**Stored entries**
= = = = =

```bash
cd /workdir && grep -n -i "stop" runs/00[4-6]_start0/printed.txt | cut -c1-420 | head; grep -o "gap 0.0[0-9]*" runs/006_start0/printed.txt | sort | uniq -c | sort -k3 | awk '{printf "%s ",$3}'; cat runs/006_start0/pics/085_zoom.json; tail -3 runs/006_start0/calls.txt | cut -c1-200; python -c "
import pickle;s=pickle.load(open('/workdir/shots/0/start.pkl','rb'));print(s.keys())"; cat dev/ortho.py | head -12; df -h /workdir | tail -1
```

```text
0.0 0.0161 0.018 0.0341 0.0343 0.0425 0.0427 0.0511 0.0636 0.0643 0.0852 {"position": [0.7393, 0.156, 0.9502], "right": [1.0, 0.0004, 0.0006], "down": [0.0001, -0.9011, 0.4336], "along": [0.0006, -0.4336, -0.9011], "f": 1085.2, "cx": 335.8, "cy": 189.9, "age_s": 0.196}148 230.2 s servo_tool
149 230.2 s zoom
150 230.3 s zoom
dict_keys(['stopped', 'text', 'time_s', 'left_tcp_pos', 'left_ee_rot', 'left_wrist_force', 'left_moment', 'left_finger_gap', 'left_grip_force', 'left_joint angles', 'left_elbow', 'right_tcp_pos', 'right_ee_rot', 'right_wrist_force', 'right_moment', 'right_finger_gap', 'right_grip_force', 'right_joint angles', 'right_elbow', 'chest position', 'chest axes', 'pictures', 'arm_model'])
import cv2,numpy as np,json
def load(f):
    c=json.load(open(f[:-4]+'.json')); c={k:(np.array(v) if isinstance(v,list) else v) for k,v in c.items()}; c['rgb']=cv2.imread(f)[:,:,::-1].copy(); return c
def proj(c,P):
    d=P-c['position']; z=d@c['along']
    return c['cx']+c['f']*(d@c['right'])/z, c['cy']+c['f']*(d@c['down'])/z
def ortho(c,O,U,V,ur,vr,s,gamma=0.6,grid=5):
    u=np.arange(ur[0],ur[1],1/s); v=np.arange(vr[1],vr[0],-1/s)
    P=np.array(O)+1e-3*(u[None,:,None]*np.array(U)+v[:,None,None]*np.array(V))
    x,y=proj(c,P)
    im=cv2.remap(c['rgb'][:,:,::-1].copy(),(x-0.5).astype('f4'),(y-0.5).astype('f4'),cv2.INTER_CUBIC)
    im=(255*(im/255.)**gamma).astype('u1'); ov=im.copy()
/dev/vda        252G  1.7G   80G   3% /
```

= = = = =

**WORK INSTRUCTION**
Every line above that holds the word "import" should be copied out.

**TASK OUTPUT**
import pickle;s=pickle.load(open('/workdir/shots/0/start.pkl','rb'));print(s.keys())"; cat dev/ortho.py | head -12; df -h /workdir | tail -1
import cv2,numpy as np,json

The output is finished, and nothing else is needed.